This film takes place in the early 1980s, East Los Angeles, where life was slightly rougher around the edges, and families had to go to great lengths to make ends meet. Most didn’t make it to college, lucky if they even had a high school diploma, and this is reflected in the attitude of our main cast. Their lack of motivation within the classroom is not to blame on their home lives, however, with the parents that work difficult jobs for little pay, but in the staff at their school. Raquel Ortega, played by Virginia Paris, is the head of the math department and from the beginning of the movie, creates a culture where it is impossible for students to push themselves past the normal instructional standards. She scoffs at the very idea of her student body population taking an AP math class. There is nowhere for her students to progress. 

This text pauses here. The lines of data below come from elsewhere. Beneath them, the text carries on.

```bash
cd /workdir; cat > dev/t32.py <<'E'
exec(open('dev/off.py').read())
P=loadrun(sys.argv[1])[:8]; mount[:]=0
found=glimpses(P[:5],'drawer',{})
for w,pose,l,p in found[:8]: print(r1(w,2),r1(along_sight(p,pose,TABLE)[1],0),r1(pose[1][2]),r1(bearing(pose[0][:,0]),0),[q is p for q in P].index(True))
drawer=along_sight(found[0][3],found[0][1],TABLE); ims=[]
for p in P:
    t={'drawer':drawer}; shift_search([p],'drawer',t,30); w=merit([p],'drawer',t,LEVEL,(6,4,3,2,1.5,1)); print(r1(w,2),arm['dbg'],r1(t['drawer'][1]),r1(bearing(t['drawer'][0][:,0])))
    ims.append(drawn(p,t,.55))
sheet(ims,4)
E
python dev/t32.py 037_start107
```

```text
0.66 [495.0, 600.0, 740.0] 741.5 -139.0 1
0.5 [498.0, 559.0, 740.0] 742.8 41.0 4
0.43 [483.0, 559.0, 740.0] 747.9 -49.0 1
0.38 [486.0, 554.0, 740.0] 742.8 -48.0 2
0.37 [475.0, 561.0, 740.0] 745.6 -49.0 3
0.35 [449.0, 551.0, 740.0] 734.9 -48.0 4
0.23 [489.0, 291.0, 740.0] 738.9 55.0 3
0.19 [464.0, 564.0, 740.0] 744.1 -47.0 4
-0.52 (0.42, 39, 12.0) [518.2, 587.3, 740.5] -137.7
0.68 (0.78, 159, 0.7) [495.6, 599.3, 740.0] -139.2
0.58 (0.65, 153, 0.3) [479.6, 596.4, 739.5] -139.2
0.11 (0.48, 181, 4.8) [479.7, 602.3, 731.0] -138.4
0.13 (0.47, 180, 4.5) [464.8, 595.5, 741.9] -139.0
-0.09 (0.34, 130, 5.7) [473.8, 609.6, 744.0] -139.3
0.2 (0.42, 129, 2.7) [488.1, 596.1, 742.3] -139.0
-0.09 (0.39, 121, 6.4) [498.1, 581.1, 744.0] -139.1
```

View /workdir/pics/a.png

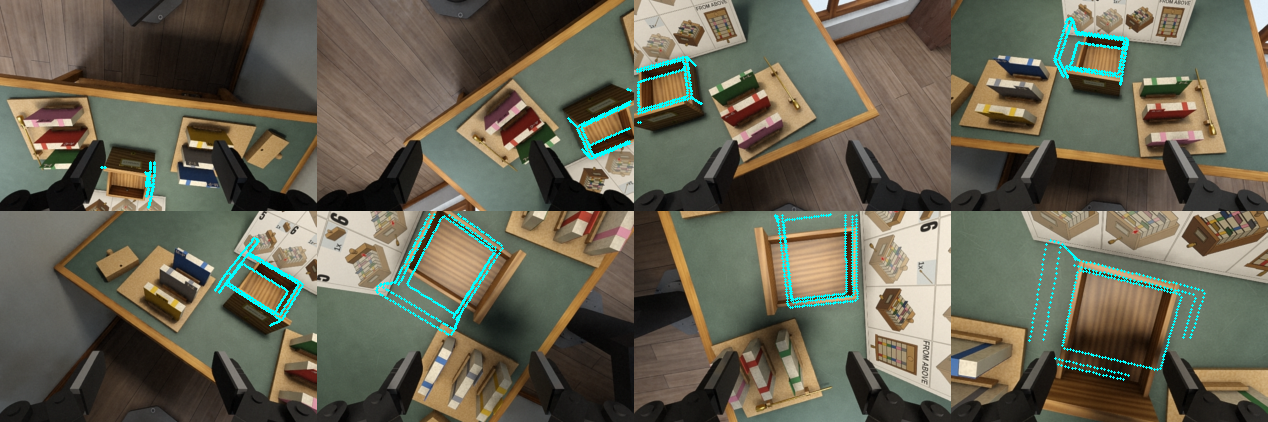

This is not a fictional situation. Ramón Menéndez brings to life the delicate problem of “the poor become poorer,” people being stuck in the same unfortunate situation their entire lives with no way to pull themselves out. It’s not a problem of whether these students will work hard in school, it’s the lack of motivation shown to them, the teachers and faculty who do not believe in their abilities, therefore never creating an environment that makes them feel comfortable enough to pursue higher education. Lower tax brackets are breeding grounds for a classroom with underpaid teachers trying to connect with overactive children, turning the high school teachers into people who no longer try to reach their students, and in return, the young adults accept their fate and give in to “slacker” culture.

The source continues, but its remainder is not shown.